1.       Connect a jumper between pin 1 and pin 2 of your Arduino.
2.       Open the Arduino software and see that the proper com port is selected under Tools>Serial Port (you can look for the correct serial port in Device Manager on a Windows Machine by right clicking This PC>Properties>Device Manager. Your Arduino should be visible under ‘Ports (COM & LPT)’. Open the list under this category and there you will find Arduino xxxx (COMX), where xxxx is your Arduino version, ex Mega, Uno, etc. and X will be your COM Port Number)
3.       Open the Serial Monitor in Arduino
4.       Input a string of characters and you should receive exactly the same string. For ex, if I input 12355, I should receive 12355 in the serial monitor window.

The loop-back test jumper (jumped from 1 to 0 or 0 to 1)







If however, you do not receive the same, there is a problem with
a.       The USB cable
b.      The Atmega16U2’s Firmware
c.       The circuit traces between the Atmega16U2 and the rest of the board.
d.      Could also be that the TX LED was bad     (needs reconsideration)

For me, I did receive the characters back, but call it my stupidity, I still went on and flashed my Atmega16U2 with a DFU Programmer to rule out any errors over there.
But again, after flashing the Atmega16U2, I experienced the same behavior from the board, performing the loopback test again and trying to upload the code after the firmware flash. Characters were received in the Serial Monitor but the Upload still complained “not in sync 0x00”.


Turing On Verbose for Upload (For in depth analysis):

Things were starting to get serious now, so I started searching even harder. The problem with this error is that it can occur for a number of reasons. Also, it was necessary to get the exact errors that occurred during the upload, so I went on and turned on the Show Verbose output during: Upload option from File>Preferences in Arduino software

Fig X. This Figure has the "Show Verbose Output During: Upload", ticked/Enabled.
Simply go to File>Preferences to open the above window


The reasons for the errors can be as follows:
a.       No communication between the computer and the board (Covers 90 percent of the cases)
b.      Wrong COM port selected
c.       Wrong board selected (It is advised to check a few different boards from the Tools>Board Menu)
d.      Timing Errors (Still falls under communications, for if the Atmega being programmed does not respond in time, it will be a Timeout)
The reason why it was affecting my particular board was not to be found anywhere on the forums. The theoretical reason was found early on, that my Atmega328p-PU was not responding in time/at all. The practical reason was learned the hard way.
In between the bouts of readings, I typically would stumble upon information that is very necessary to judge the current state of my Arduino.
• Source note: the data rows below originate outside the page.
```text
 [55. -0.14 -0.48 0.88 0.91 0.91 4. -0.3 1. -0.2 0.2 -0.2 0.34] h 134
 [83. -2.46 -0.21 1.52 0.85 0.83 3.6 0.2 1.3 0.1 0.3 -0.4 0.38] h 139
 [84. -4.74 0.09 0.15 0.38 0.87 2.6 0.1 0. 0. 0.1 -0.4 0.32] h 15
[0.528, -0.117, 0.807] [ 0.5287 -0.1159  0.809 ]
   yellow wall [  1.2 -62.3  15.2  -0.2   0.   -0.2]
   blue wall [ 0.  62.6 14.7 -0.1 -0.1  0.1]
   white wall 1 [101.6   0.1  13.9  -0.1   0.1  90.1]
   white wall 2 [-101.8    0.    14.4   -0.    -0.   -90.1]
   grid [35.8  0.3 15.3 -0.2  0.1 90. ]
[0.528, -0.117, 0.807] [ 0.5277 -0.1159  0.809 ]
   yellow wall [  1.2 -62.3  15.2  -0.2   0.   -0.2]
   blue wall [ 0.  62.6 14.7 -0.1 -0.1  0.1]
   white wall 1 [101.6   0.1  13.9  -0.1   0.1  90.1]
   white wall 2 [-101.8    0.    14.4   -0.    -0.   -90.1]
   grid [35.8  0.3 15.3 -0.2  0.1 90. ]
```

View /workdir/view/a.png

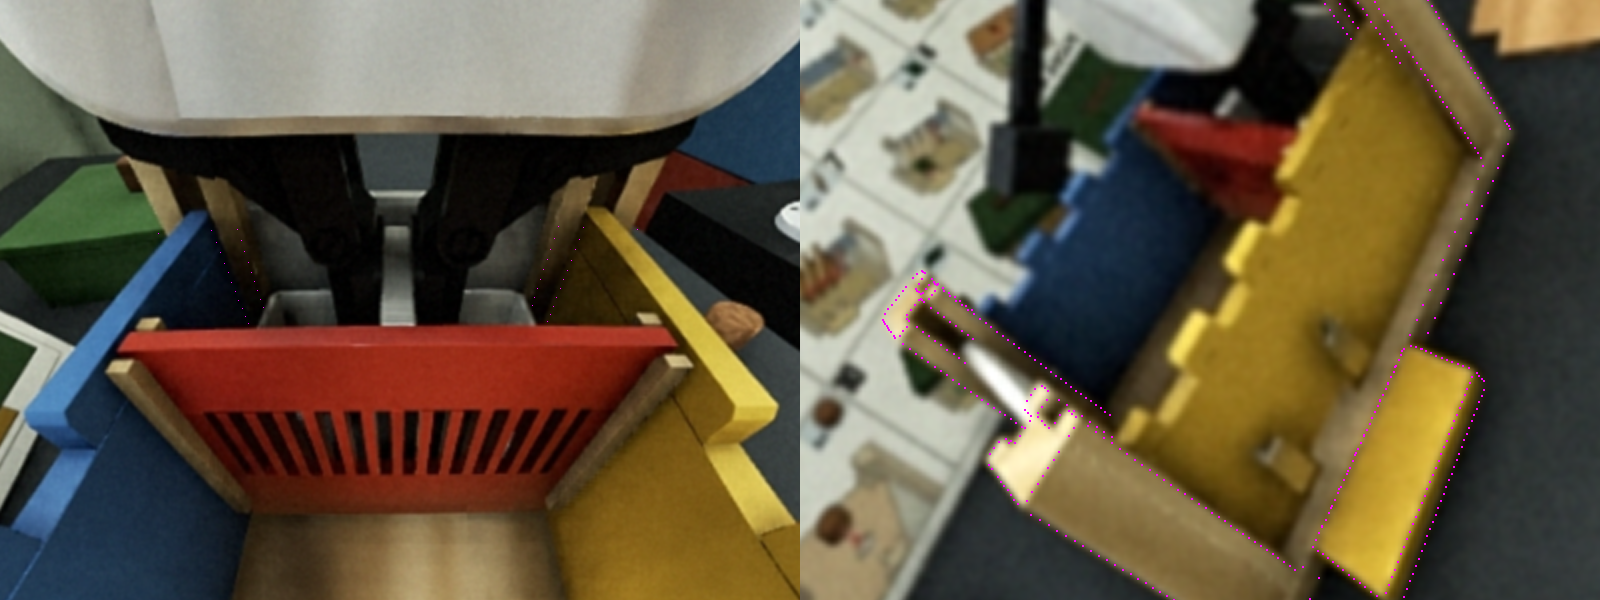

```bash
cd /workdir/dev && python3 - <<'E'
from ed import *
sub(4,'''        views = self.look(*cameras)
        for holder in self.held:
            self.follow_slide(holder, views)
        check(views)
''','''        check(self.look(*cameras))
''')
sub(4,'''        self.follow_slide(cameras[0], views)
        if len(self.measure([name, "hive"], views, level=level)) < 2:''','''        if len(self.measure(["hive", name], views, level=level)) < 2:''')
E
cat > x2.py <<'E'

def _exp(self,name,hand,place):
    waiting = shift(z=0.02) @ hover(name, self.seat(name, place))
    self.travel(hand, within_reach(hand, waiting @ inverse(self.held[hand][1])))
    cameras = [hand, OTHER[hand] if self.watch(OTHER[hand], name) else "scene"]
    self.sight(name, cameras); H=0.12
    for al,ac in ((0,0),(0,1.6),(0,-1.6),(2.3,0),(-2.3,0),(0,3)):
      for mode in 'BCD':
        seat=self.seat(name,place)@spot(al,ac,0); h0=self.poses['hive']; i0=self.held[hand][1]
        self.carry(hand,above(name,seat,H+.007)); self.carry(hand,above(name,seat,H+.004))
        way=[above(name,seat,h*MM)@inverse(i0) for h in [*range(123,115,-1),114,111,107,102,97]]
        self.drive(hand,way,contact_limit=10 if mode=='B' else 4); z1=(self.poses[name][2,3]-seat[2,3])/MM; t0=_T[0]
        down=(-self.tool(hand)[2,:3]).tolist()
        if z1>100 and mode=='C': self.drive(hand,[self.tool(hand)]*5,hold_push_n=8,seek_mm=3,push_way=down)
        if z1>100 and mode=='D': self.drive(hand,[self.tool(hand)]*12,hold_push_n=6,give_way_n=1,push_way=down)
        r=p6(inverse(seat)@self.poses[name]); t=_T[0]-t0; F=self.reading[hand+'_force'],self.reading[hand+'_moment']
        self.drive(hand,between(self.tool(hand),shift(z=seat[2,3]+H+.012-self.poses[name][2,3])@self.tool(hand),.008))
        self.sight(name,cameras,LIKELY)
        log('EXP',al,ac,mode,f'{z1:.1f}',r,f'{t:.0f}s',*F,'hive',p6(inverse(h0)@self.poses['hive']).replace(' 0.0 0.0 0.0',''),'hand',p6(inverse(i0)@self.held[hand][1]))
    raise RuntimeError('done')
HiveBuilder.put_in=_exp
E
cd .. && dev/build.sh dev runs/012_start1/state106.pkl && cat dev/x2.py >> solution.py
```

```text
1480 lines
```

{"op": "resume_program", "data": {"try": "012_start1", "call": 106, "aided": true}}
For example, on a healthy board, when any code whatsoever is loaded (in the presence of a bootloader), every time the user would press the Reset button, the LED labelled L on the Arduino (the one connected internally to the 13th pin through a resistor) should blink. That means a bootloader is present.

I would get the response as:

avrdude stk500_getsync(): not in sync 0x00
avrdude stk500_getsync(): protocol error, expect=0x14, resp=0x51
.
.
.
And 3 requests being send to the board and none received. Sorry that i cannot produce the exact error code right now, i did not have the making of this blog on mind when i was solving the problem. 

The Simple LED Blink Test
So, to cross out any such problem, you need to push the reset button while the board is powered through USB or the Power Jack, and see if the LED ‘L’ blinks. If it doesn't, the problem might be

a. A Corrupt Bootloader
b.   The chip not responding (damaged chip, blown circuit traces, any reason why the chip might not respond)


The alleged 'L' LED, marked with the RED Circle


My LED 'L' was not blinking. This lead was something, as small as it was. So I went on and started looking for resources to burn my bootloader again. I had a spare Mega 2560 I had lying around which I could use to program the board, so I was in luck of being fully equipped, already.

Kicked in the butt by failure
4-5 hours later, after trying a few different burning trials, I was devastated in the face of failure. I was still thinking that it is only a circuit trace gone bad in which case I might not be able to help it, but still I needed to know the problem. Tried a few more times, and I actually ended up trashing the bootloader on my Mega 2560, and it also started giving the “not in sync 0x00” error. Frustrated, I left the problem, and ordered a USBASP v2.0 LC Technology programmer and 2 bootloaded Atmega 328P-PU MCUs.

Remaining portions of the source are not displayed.